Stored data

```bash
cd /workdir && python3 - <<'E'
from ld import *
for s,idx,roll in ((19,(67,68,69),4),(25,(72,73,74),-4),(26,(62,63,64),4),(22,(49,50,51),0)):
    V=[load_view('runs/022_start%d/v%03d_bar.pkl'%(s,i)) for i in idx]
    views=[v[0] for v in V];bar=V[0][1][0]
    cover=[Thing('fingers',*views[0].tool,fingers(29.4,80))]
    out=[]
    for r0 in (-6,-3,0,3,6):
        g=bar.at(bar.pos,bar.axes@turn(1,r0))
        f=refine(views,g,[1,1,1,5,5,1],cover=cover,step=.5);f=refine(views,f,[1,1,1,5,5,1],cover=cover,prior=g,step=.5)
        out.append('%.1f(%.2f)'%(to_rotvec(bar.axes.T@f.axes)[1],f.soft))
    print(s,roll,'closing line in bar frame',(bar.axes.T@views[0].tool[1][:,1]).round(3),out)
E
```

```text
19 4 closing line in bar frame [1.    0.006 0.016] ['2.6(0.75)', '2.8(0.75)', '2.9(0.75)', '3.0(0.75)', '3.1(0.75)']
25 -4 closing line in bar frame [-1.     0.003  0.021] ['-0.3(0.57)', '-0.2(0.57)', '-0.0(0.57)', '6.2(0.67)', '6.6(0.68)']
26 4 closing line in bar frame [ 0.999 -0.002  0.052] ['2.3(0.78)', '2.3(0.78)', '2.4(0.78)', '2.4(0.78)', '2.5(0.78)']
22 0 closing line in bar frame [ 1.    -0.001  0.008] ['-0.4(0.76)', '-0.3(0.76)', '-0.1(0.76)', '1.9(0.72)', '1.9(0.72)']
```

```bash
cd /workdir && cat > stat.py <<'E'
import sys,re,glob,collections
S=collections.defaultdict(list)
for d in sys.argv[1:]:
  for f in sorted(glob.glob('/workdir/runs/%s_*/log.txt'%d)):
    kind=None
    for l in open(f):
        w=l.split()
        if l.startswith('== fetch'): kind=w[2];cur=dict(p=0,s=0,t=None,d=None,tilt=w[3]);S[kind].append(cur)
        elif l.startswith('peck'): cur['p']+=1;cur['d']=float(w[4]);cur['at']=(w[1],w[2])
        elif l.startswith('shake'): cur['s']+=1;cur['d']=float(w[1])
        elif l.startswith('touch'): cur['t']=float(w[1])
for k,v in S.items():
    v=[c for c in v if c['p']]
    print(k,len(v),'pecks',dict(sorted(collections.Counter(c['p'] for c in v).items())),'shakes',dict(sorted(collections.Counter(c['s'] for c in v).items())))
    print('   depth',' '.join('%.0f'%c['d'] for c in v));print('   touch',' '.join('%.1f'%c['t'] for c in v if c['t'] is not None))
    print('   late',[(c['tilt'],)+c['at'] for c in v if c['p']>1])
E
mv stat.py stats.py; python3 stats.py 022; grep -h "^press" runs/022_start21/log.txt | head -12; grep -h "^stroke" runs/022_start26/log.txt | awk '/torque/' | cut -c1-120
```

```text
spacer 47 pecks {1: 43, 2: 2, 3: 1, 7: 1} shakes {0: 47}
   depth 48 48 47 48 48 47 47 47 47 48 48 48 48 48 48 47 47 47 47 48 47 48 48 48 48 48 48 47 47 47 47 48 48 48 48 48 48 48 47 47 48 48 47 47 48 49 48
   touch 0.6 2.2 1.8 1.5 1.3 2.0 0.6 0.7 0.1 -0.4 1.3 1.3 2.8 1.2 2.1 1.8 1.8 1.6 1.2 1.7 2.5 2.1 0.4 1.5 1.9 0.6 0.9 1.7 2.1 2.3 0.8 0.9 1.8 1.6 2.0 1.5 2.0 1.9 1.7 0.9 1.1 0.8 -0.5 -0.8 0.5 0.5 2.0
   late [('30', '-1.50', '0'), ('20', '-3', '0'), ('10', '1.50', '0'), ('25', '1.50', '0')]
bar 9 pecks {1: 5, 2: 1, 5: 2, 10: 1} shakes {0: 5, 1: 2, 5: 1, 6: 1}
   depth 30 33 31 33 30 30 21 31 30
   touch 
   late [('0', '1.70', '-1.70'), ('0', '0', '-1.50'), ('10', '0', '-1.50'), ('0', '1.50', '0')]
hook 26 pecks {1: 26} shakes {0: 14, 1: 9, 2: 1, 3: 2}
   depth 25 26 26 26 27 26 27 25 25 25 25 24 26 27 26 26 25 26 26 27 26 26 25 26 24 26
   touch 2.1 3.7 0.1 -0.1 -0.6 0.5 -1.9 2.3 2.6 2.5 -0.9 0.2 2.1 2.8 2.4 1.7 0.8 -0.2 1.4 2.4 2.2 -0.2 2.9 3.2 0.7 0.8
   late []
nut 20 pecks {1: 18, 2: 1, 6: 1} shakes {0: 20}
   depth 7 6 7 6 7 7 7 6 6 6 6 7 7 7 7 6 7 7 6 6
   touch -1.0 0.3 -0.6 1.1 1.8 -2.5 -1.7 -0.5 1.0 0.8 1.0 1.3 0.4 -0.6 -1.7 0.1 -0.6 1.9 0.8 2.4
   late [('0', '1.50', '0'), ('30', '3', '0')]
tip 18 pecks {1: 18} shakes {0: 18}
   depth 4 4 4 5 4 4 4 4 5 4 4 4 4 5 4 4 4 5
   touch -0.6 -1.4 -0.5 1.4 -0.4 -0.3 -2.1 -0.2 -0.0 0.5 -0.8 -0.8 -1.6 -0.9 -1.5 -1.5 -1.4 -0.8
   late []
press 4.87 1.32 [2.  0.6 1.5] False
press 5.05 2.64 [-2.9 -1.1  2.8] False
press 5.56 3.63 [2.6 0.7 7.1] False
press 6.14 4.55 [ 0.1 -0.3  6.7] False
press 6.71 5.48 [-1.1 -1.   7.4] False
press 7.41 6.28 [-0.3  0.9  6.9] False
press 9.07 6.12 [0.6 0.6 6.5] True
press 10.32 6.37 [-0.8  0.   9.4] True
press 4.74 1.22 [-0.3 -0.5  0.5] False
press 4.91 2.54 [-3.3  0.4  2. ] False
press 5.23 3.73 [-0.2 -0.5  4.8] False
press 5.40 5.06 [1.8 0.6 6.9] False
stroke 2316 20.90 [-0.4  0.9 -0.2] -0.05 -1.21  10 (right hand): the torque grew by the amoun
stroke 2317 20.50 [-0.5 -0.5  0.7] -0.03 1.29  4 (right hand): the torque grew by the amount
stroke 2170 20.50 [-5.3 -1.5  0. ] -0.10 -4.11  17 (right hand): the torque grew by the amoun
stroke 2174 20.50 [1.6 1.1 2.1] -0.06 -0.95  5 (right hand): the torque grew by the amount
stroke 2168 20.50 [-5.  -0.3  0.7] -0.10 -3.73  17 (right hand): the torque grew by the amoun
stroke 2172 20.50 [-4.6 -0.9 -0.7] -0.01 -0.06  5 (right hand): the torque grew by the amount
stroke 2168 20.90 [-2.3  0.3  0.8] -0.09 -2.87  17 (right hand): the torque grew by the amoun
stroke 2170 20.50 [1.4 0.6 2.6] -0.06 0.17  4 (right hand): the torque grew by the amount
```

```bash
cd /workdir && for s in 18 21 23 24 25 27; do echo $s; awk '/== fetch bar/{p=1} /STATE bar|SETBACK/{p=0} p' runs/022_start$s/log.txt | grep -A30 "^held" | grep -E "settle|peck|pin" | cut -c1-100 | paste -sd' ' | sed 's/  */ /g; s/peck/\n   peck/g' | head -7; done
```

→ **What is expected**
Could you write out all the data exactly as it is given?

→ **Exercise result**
```bash
cd /workdir && python3 - <<'E'
from ld import *
for s,idx,roll in ((19,(67,68,69),4),(25,(72,73,74),-4),(26,(62,63,64),4),(22,(49,50,51),0)):
    V=[load_view('runs/022_start%d/v%03d_bar.pkl'%(s,i)) for i in idx]
    views=[v[0] for v in V];bar=V[0][1][0]
    cover=[Thing('fingers',*views[0].tool,fingers(29.4,80))]
    out=[]
    for r0 in (-6,-3,0,3,6):
        g=bar.at(bar.pos,bar.axes@turn(1,r0))
        f=refine(views,g,[1,1,1,5,5,1],cover=cover,step=.5);f=refine(views,f,[1,1,1,5,5,1],cover=cover,prior=g,step=.5)
        out.append('%.1f(%.2f)'%(to_rotvec(bar.axes.T@f.axes)[1],f.soft))
    print(s,roll,'closing line in bar frame',(bar.axes.T@views[0].tool[1][:,1]).round(3),out)
E
```

```text
19 4 closing line in bar frame [1.    0.006 0.016] ['2.6(0.75)', '2.8(0.75)', '2.9(0.75)', '3.0(0.75)', '3.1(0.75)']
25 -4 closing line in bar frame [-1.     0.003  0.021] ['-0.3(0.57)', '-0.2(0.57)', '-0.0(0.57)', '6.2(0.67)', '6.6(0.68)']
26 4 closing line in bar frame [ 0.999 -0.002  0.052] ['2.3(0.78)', '2.3(0.78)', '2.4(0.78)', '2.4(0.78)', '2.5(0.78)']
22 0 closing line in bar frame [ 1.    -0.001  0.008] ['-0.4(0.76)', '-0.3(0.76)', '-0.1(0.76)', '1.9(0.72)', '1.9(0.72)']
```

```bash
cd /workdir && cat > stat.py <<'E'
import sys,re,glob,collections
S=collections.defaultdict(list)
for d in sys.argv[1:]:
  for f in sorted(glob.glob('/workdir/runs/%s_*/log.txt'%d)):
    kind=None
    for l in open(f):
        w=l.split()
        if l.startswith('== fetch'): kind=w[2];cur=dict(p=0,s=0,t=None,d=None,tilt=w[3]);S[kind].append(cur)
        elif l.startswith('peck'): cur['p']+=1;cur['d']=float(w[4]);cur['at']=(w[1],w[2])
        elif l.startswith('shake'): cur['s']+=1;cur['d']=float(w[1])
        elif l.startswith('touch'): cur['t']=float(w[1])
for k,v in S.items():
    v=[c for c in v if c['p']]
    print(k,len(v),'pecks',dict(sorted(collections.Counter(c['p'] for c in v).items())),'shakes',dict(sorted(collections.Counter(c['s'] for c in v).items())))
    print('   depth',' '.join('%.0f'%c['d'] for c in v));print('   touch',' '.join('%.1f'%c['t'] for c in v if c['t'] is not None))
    print('   late',[(c['tilt'],)+c['at'] for c in v if c['p']>1])
E
mv stat.py stats.py; python3 stats.py 022; grep -h "^press" runs/022_start21/log.txt | head -12; grep -h "^stroke" runs/022_start26/log.txt | awk '/torque/' | cut -c1-120
```

```text
spacer 47 pecks {1: 43, 2: 2, 3: 1, 7: 1} shakes {0: 47}
   depth 48 48 47 48 48 47 47 47 47 48 48 48 48 48 48 47 47 47 47 48 47 48 48 48 48 48 48 47 47 47 47 48 48 48 48 48 48 48 47 47 48 48 47 47 48 49 48
   touch 0.6 2.2 1.8 1.5 1.3 2.0 0.6 0.7 0.1 -0.4 1.3 1.3 2.8 1.2 2.1 1.8 1.8 1.6 1.2 1.7 2.5 2.1 0.4 1.5 1.9 0.6 0.9 1.7 2.1 2.3 0.8 0.9 1.8 1.6 2.0 1.5 2.0 1.9 1.7 0.9 1.1 0.8 -0.5 -0.8 0.5 0.5 2.0
   late [('30', '-1.50', '0'), ('20', '-3', '0'), ('10', '1.50', '0'), ('25', '1.50', '0')]
bar 9 pecks {1: 5, 2: 1, 5: 2, 10: 1} shakes {0: 5, 1: 2, 5: 1, 6: 1}
   depth 30 33 31 33 30 30 21 31 30
   touch 
   late [('0', '1.70', '-1.70'), ('0', '0', '-1.50'), ('10', '0', '-1.50'), ('0', '1.50', '0')]
hook 26 pecks {1: 26} shakes {0: 14, 1: 9, 2: 1, 3: 2}
   depth 25 26 26 26 27 26 27 25 25 25 25 24 26 27 26 26 25 26 26 27 26 26 25 26 24 26
   touch 2.1 3.7 0.1 -0.1 -0.6 0.5 -1.9 2.3 2.6 2.5 -0.9 0.2 2.1 2.8 2.4 1.7 0.8 -0.2 1.4 2.4 2.2 -0.2 2.9 3.2 0.7 0.8
   late []
nut 20 pecks {1: 18, 2: 1, 6: 1} shakes {0: 20}
   depth 7 6 7 6 7 7 7 6 6 6 6 7 7 7 7 6 7 7 6 6
   touch -1.0 0.3 -0.6 1.1 1.8 -2.5 -1.7 -0.5 1.0 0.8 1.0 1.3 0.4 -0.6 -1.7 0.1 -0.6 1.9 0.8 2.4
   late [('0', '1.50', '0'), ('30', '3', '0')]
tip 18 pecks {1: 18} shakes {0: 18}
   depth 4 4 4 5 4 4 4 4 5 4 4 4 4 5 4 4 4 5
   touch -0.6 -1.4 -0.5 1.4 -0.4 -0.3 -2.1 -0.2 -0.0 0.5 -0.8 -0.8 -1.6 -0.9 -1.5 -1.5 -1.4 -0.8
   late []
press 4.87 1.32 [2.  0.6 1.5] False
press 5.05 2.64 [-2.9 -1.1  2.8] False
press 5.56 3.63 [2.6 0.7 7.1] False
press 6.14 4.55 [ 0.1 -0.3  6.7] False
press 6.71 5.48 [-1.1 -1.   7.4] False
press 7.41 6.28 [-0.3  0.9  6.9] False
press 9.07 6.12 [0.6 0.6 6.5] True
press 10.32 6.37 [-0.8  0.   9.4] True
press 4.74 1.22 [-0.3 -0.5  0.5] False
press 4.91 2.54 [-3.3  0.4  2. ] False
press 5.23 3.73 [-0.2 -0.5  4.8] False
press 5.40 5.06 [1.8 0.6 6.9] False
stroke 2316 20.90 [-0.4  0.9 -0.2] -0.05 -1.21  10 (right hand): the torque grew by the amoun
stroke 2317 20.50 [-0.5 -0.5  0.7] -0.03 1.29  4 (right hand): the torque grew by the amount
stroke 2170 20.50 [-5.3 -1.5  0. ] -0.10 -4.11  17 (right hand): the torque grew by the amoun
stroke 2174 20.50 [1.6 1.1 2.1] -0.06 -0.95  5 (right hand): the torque grew by the amount
stroke 2168 20.50 [-5.  -0.3  0.7] -0.10 -3.73  17 (right hand): the torque grew by the amoun
stroke 2172 20.50 [-4.6 -0.9 -0.7] -0.01 -0.06  5 (right hand): the torque grew by the amount
stroke 2168 20.90 [-2.3  0.3  0.8] -0.09 -2.87  17 (right hand): the torque grew by the amoun
stroke 2170 20.50 [1.4 0.6 2.6] -0.06 0.17  4 (right hand): the torque grew by the amount
```

```bash
cd /workdir && for s in 18 21 23 24 25 27; do echo $s; awk '/== fetch bar/{p=1} /STATE bar|SETBACK/{p=0} p' runs/022_start$s/log.txt | grep -A30 "^held" | grep -E "settle|peck|pin" | cut -c1-100 | paste -sd' ' | sed 's/  */ /g; s/peck/\n   peck/g' | head -7; done
```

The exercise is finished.